Disabling auto-promote is good, I like that idea, but I don't get the "new pops promote as normal" part, particularly how it meshes together with disabling auto-promote at the same time. Can you explain further on this?
The main thing that can jar your developing planetary economy is adding specialist jobs en mass. You get hit for the specialist's production inputs plus the resource output lost when your workers promoted.
For example, adding a little alloy production to a mining world can do the following: Alloy foundry comes online, adding 2 specialist jobs. 2 miners immediately take those jobs. Your economy immediately loses a net of ~20-24 mineral production as a result. 12 from the two metallurgists and then 4-6 for each miner, depending on early game bonuses.
By making new pops automatically fill the highest strata jobs, you slowly ramp up the resource demands of the specialist industry you are developing without losing any of the existing worker production. This means you have a smooth change to your economy with only 1 UI interaction, rather than having to enable jobs as you want them.
I think this will only work when you can set the priority of jobs before the actual building providing that job gets built. That will clutter the already small, cluttered UI.
There is a lot of usable space in the job tap, right next to the existing controls. You can convey priority with a number and relative position of the jobs.
As I said above, most problems can be solved by making more intelligent macro level decisions. Introducing more micro so that you don't have to put more thought into your worker/specialist balance and job/pop balance isn't the answer.

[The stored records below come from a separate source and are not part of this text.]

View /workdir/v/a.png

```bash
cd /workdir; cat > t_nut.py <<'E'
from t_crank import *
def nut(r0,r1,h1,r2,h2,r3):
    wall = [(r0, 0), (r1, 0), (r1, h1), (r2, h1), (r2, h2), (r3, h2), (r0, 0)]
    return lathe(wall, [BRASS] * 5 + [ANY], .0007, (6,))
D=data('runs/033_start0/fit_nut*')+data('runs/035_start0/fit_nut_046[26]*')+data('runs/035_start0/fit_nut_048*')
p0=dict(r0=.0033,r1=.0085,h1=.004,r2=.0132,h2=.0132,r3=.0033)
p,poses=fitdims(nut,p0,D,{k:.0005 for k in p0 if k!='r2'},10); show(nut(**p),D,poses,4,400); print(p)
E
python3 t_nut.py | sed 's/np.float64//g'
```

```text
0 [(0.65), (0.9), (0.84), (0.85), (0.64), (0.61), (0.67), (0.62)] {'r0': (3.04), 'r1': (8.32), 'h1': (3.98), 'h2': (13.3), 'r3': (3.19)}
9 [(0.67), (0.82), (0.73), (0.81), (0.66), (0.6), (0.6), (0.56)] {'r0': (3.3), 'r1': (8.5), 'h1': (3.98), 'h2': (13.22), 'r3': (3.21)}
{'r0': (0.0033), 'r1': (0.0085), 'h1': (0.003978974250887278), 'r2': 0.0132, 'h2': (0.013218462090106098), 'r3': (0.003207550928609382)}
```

Macro level management is the best way to manage this issue now, but requires quite a bit of checking on colonies, which is time the player could be doing something else. If I know what my colony should look like and have the resources to pour into it now, why can't I queue up development and not have to worry about the colony's economy turning into a trainwreck because I added all the spec jobs in this queue rather than coming back and adding 2 more jobs every 5 years.
I think this is too simplistic. I'd want a priority system to be a bit more nuanced, like sliders for each stratum, indicating the relative weight between jobs in the stratum. For example, I may decide I want to keep 2x as many pops in miner and farmer jobs than the number in clerks. So the assignment system attempts to keep the percentage of miners/farmers double the percentage of clerk jobs filled. Pretty similar to wundergoat's idea, just with different UI.
I think that would work great, and actually preserves some of that feeling of pops not being directly controlled by the player. Idea: next to the existing +/-, put the up/down arrows and a number. All jobs start at number 3, and you can increase or decrease that number from 1 to 5, affecting job weight. You can still fully disable jobs with the +/-, but you can also affect job balance.
It doesn't create any micromanagement if you wait until you have unemployed pops before you build a new building.
Checking back on planets is still micro, even if that is cycling through sectors in the outliner to see if there are unemployed pops.
Promotion Policy:
Liberal - Current system. Anyone can promote.
Balanced - Fills the building, but takes workers from whatever monthly resource is highest.
Limited - Only unemployed fill building slots.
I feel like this issue is about how to better control how jobs get allocated, which can be handled now through funky controls and lots of micromanagement. Therefore it is a UI issue and access to better UI should not be influenced by game decisions.